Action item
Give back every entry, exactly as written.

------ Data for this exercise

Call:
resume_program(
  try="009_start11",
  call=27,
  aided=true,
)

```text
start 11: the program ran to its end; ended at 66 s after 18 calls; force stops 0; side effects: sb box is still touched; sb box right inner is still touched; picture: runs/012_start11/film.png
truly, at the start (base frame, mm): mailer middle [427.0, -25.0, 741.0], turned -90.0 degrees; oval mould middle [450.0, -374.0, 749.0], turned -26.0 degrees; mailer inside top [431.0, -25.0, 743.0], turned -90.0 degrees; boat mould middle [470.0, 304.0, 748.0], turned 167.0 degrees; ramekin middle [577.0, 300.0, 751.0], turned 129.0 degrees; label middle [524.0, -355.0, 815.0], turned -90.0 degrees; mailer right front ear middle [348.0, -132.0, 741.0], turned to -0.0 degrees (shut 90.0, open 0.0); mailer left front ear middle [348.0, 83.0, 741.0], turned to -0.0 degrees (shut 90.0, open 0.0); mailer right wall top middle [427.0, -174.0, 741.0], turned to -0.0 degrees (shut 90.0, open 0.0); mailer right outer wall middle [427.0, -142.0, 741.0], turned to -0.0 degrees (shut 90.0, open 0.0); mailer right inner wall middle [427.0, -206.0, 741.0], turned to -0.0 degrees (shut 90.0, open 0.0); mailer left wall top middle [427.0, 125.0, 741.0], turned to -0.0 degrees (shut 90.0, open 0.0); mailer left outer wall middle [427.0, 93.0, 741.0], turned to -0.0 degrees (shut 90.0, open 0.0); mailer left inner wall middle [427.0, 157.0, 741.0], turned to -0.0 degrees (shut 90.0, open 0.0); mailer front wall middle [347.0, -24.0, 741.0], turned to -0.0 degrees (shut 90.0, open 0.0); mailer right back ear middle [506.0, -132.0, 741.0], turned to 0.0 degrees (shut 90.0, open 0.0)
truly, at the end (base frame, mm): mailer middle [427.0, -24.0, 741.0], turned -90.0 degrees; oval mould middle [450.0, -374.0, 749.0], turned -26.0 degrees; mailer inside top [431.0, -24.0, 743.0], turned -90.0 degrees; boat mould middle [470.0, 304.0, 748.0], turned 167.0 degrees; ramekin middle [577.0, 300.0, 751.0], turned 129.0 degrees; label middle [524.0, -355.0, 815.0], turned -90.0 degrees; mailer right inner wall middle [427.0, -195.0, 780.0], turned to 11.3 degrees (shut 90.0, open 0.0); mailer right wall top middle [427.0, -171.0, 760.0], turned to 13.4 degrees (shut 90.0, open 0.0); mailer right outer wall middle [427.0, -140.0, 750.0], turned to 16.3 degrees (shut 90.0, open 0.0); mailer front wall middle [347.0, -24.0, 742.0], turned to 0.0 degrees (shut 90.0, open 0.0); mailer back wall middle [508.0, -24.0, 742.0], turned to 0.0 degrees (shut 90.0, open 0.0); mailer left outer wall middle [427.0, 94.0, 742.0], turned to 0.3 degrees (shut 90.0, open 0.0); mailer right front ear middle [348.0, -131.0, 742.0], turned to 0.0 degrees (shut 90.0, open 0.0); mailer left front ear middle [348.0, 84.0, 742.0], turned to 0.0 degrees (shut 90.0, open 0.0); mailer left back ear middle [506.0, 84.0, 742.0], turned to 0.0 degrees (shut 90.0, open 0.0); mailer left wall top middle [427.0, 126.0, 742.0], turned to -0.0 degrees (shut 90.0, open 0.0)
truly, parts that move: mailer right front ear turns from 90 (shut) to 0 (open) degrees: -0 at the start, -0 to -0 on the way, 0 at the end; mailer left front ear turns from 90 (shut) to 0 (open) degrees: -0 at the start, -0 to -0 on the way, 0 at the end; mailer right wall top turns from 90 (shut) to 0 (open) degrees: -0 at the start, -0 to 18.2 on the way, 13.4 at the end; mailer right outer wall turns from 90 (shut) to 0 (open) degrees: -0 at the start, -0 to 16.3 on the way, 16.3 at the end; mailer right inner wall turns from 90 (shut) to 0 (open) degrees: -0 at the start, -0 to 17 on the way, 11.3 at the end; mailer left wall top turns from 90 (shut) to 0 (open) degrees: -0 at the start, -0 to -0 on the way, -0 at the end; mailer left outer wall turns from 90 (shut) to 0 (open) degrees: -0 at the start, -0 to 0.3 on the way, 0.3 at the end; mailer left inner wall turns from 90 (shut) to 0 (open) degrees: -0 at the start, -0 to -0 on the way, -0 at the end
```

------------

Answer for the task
Call:
resume_program(
  try="009_start11",
  call=27,
  aided=true,
)

```text
start 11: the program ran to its end; ended at 66 s after 18 calls; force stops 0; side effects: sb box is still touched; sb box right inner is still touched; picture: runs/012_start11/film.png
truly, at the start (base frame, mm): mailer middle [427.0, -25.0, 741.0], turned -90.0 degrees; oval mould middle [450.0, -374.0, 749.0], turned -26.0 degrees; mailer inside top [431.0, -25.0, 743.0], turned -90.0 degrees; boat mould middle [470.0, 304.0, 748.0], turned 167.0 degrees; ramekin middle [577.0, 300.0, 751.0], turned 129.0 degrees; label middle [524.0, -355.0, 815.0], turned -90.0 degrees; mailer right front ear middle [348.0, -132.0, 741.0], turned to -0.0 degrees (shut 90.0, open 0.0); mailer left front ear middle [348.0, 83.0, 741.0], turned to -0.0 degrees (shut 90.0, open 0.0); mailer right wall top middle [427.0, -174.0, 741.0], turned to -0.0 degrees (shut 90.0, open 0.0); mailer right outer wall middle [427.0, -142.0, 741.0], turned to -0.0 degrees (shut 90.0, open 0.0); mailer right inner wall middle [427.0, -206.0, 741.0], turned to -0.0 degrees (shut 90.0, open 0.0); mailer left wall top middle [427.0, 125.0, 741.0], turned to -0.0 degrees (shut 90.0, open 0.0); mailer left outer wall middle [427.0, 93.0, 741.0], turned to -0.0 degrees (shut 90.0, open 0.0); mailer left inner wall middle [427.0, 157.0, 741.0], turned to -0.0 degrees (shut 90.0, open 0.0); mailer front wall middle [347.0, -24.0, 741.0], turned to -0.0 degrees (shut 90.0, open 0.0); mailer right back ear middle [506.0, -132.0, 741.0], turned to 0.0 degrees (shut 90.0, open 0.0)
truly, at the end (base frame, mm): mailer middle [427.0, -24.0, 741.0], turned -90.0 degrees; oval mould middle [450.0, -374.0, 749.0], turned -26.0 degrees; mailer inside top [431.0, -24.0, 743.0], turned -90.0 degrees; boat mould middle [470.0, 304.0, 748.0], turned 167.0 degrees; ramekin middle [577.0, 300.0, 751.0], turned 129.0 degrees; label middle [524.0, -355.0, 815.0], turned -90.0 degrees; mailer right inner wall middle [427.0, -195.0, 780.0], turned to 11.3 degrees (shut 90.0, open 0.0); mailer right wall top middle [427.0, -171.0, 760.0], turned to 13.4 degrees (shut 90.0, open 0.0); mailer right outer wall middle [427.0, -140.0, 750.0], turned to 16.3 degrees (shut 90.0, open 0.0); mailer front wall middle [347.0, -24.0, 742.0], turned to 0.0 degrees (shut 90.0, open 0.0); mailer back wall middle [508.0, -24.0, 742.0], turned to 0.0 degrees (shut 90.0, open 0.0); mailer left outer wall middle [427.0, 94.0, 742.0], turned to 0.3 degrees (shut 90.0, open 0.0); mailer right front ear middle [348.0, -131.0, 742.0], turned to 0.0 degrees (shut 90.0, open 0.0); mailer left front ear middle [348.0, 84.0, 742.0], turned to 0.0 degrees (shut 90.0, open 0.0); mailer left back ear middle [506.0, 84.0, 742.0], turned to 0.0 degrees (shut 90.0, open 0.0); mailer left wall top middle [427.0, 126.0, 742.0], turned to -0.0 degrees (shut 90.0, open 0.0)
truly, parts that move: mailer right front ear turns from 90 (shut) to 0 (open) degrees: -0 at the start, -0 to -0 on the way, 0 at the end; mailer left front ear turns from 90 (shut) to 0 (open) degrees: -0 at the start, -0 to -0 on the way, 0 at the end; mailer right wall top turns from 90 (shut) to 0 (open) degrees: -0 at the start, -0 to 18.2 on the way, 13.4 at the end; mailer right outer wall turns from 90 (shut) to 0 (open) degrees: -0 at the start, -0 to 16.3 on the way, 16.3 at the end; mailer right inner wall turns from 90 (shut) to 0 (open) degrees: -0 at the start, -0 to 17 on the way, 11.3 at the end; mailer left wall top turns from 90 (shut) to 0 (open) degrees: -0 at the start, -0 to -0 on the way, -0 at the end; mailer left outer wall turns from 90 (shut) to 0 (open) degrees: -0 at the start, -0 to 0.3 on the way, 0.3 at the end; mailer left inner wall turns from 90 (shut) to 0 (open) degrees: -0 at the start, -0 to -0 on the way, -0 at the end
```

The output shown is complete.